World’s Oldest Known Message In A Bottle Washes Ashore in Australia

An Australian family found a message-in-a-bottle 132 years after it was first dropped in the ocean by a German ship.

The message-in-a-bottle dated back to 1886 is considered the world’s oldest message-in-the-bottle ever found and was discovered on an Australian beach by a family and is now on display at a museum after it was verified as authentic.

The discovery happened completely by accident as some friends were walking on a beach on Wedge Island, 112 miles north of Perth.

“My friend Grace Ricciardo and I were walking across the dunes when I saw something sticking out of the sand so I went to take a closer look,” said Tonya Illman, in a statement released by the Western Australian Museum. “It just looked like a lovely old bottle so I picked it up thinking it might look good in my bookcase. My son’s girlfriend was the one who discovered the note when she went to tip the sand out.”




The bottle was dropped in the ocean in 1886 by the German ship called the Paula. It was part of an experiment by German scientists to study ocean currents.

“After much digging, we were able to make out the date, the coordinates, the ship’s name and direction of the voyage (Cardiff in Wales to Makassar in the Dutch East Indies, now Indonesia),” said Mr. Illman. “It was clearly very exciting but we needed a lot more information. We wanted to know if what we had found was historically significant or a very inventive hoax.”

They took the bottle to the Western Australian Museum, where experts confirmed that the bottle was a mid to late-19th-century Dutch gin bottle. The form was also found to be consistent with cheaply-made 19th-century paper, according to the museum.

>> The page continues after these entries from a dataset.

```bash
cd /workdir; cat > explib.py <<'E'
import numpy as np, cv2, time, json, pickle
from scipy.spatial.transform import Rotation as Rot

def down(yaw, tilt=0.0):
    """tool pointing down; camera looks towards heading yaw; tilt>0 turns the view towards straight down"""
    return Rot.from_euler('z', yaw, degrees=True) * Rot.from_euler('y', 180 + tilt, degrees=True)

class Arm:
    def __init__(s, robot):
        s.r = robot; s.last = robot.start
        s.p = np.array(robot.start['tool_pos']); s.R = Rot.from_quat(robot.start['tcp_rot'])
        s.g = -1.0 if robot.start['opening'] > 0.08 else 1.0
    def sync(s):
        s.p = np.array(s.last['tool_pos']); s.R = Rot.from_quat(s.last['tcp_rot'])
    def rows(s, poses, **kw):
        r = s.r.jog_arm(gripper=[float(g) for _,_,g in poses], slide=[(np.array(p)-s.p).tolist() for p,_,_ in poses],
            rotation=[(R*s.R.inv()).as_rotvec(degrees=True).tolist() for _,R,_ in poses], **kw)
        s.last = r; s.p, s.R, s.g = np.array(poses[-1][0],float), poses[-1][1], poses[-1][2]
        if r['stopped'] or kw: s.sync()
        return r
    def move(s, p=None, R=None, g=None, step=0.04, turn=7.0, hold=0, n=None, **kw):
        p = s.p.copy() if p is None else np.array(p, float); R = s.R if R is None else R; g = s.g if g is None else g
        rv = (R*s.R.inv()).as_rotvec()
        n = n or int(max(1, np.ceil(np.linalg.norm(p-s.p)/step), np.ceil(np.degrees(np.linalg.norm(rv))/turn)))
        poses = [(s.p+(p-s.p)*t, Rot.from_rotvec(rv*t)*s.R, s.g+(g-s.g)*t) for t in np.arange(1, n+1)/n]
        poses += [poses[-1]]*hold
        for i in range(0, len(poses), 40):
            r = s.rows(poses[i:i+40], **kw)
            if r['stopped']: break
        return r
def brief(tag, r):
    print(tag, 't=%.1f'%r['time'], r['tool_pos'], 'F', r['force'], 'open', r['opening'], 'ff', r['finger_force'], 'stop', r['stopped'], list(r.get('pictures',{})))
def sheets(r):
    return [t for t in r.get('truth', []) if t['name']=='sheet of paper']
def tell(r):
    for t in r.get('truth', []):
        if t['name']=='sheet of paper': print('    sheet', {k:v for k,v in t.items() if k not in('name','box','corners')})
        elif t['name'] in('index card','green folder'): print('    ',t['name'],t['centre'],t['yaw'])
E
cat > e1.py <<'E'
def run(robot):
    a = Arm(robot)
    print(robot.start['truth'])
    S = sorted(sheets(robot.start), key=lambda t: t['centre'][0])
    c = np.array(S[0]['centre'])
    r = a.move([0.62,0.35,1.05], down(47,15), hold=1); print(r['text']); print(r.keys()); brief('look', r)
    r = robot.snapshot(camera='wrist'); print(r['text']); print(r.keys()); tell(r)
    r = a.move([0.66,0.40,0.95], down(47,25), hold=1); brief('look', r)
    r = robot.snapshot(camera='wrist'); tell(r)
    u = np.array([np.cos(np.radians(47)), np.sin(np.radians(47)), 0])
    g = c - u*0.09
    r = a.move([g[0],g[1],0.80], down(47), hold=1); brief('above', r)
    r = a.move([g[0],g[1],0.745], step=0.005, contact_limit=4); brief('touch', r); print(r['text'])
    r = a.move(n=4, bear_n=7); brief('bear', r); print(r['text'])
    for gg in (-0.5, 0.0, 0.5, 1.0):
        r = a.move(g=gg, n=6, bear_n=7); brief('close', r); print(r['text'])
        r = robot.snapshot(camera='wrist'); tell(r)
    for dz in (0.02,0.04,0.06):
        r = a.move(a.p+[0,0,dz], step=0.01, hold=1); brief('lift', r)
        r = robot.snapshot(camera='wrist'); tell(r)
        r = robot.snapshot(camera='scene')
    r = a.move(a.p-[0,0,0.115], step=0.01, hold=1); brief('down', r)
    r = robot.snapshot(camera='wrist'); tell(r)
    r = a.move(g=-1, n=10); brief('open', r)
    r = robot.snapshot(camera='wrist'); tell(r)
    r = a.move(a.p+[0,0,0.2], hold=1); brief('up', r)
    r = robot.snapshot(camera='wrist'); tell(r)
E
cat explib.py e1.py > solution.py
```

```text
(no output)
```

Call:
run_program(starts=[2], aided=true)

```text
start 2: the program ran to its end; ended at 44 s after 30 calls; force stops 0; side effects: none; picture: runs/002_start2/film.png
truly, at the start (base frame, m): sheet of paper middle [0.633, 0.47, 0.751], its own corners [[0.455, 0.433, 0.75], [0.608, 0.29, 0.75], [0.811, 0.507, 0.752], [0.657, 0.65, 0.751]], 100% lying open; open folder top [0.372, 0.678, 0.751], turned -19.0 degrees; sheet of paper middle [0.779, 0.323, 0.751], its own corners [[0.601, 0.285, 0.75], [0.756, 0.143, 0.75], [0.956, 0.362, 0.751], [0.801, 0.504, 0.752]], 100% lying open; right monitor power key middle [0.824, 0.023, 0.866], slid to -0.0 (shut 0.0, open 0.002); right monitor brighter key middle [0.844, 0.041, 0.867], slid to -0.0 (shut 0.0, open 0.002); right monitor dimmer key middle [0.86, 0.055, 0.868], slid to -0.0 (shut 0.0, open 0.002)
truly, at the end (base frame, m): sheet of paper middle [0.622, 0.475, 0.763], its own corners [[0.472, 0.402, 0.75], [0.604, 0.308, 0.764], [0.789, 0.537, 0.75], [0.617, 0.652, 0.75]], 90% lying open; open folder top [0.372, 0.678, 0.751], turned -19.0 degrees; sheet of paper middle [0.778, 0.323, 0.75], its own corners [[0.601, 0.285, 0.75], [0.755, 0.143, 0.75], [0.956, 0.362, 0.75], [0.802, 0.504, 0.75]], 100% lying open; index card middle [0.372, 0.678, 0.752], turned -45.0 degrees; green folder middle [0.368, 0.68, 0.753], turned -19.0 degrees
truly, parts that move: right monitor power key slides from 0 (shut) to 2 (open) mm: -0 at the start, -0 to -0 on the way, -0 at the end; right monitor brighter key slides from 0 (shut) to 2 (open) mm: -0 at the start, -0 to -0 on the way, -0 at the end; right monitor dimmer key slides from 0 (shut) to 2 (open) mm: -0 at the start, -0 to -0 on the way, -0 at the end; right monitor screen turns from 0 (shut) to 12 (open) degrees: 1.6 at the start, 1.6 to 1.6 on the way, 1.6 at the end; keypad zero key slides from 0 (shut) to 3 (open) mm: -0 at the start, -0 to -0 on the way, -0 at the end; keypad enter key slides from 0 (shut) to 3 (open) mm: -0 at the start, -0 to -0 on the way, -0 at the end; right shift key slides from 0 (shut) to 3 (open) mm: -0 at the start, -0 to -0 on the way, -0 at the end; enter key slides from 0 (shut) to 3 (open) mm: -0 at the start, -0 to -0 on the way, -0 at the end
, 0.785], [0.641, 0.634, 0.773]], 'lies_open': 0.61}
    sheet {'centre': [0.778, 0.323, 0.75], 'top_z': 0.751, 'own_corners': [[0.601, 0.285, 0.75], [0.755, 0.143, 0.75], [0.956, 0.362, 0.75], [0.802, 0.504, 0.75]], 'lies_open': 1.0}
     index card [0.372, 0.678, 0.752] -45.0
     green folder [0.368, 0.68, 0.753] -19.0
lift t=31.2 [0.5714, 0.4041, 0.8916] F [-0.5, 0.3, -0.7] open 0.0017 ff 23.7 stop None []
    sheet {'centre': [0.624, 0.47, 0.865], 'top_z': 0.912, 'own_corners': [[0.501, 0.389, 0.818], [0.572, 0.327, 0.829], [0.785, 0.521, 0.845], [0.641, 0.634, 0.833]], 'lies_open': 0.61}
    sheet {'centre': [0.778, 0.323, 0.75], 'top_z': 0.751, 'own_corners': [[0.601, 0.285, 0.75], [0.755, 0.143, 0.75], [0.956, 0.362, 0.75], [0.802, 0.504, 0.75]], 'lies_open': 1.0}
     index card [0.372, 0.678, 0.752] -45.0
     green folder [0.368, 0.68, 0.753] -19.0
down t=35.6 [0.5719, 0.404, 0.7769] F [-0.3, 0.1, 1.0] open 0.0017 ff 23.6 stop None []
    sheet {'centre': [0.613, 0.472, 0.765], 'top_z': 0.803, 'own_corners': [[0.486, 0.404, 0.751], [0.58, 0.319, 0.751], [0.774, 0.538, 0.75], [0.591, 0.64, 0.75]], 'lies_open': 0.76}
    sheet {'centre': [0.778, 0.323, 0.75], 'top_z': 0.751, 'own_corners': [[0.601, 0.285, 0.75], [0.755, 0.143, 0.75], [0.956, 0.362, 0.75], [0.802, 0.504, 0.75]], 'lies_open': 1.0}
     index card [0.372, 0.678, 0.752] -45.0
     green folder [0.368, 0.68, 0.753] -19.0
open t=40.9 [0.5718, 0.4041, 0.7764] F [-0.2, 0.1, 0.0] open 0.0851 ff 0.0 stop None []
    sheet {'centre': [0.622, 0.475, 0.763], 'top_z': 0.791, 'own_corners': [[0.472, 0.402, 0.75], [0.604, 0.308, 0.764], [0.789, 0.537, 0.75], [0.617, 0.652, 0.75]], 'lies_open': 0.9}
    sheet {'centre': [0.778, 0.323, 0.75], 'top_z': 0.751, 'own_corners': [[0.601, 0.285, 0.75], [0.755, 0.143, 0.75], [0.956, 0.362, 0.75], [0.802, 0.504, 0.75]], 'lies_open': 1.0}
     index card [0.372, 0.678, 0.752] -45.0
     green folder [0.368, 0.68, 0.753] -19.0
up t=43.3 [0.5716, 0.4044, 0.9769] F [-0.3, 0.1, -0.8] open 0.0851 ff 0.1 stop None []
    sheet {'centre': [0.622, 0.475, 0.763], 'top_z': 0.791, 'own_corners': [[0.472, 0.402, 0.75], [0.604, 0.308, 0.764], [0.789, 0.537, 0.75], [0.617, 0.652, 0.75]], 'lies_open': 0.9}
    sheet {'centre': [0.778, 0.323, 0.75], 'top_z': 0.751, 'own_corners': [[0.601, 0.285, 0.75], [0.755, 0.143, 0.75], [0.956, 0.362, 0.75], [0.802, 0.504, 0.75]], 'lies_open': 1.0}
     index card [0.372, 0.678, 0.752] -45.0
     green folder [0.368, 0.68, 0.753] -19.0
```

“Incredibly, an archival search in Germany found Paula’s original Meteorological Journal and there was an entry for 12 June 1886 made by the captain, recording a drift bottle having been thrown overboard,” explained Dr. Ross Anderson, assistant curator maritime archaeology at the Western Australian Museum, in the statement. “The date and the coordinates correspond exactly with those on the bottle message.”

The rare bottle was recently revealed at the museum, where it will be on display to the public.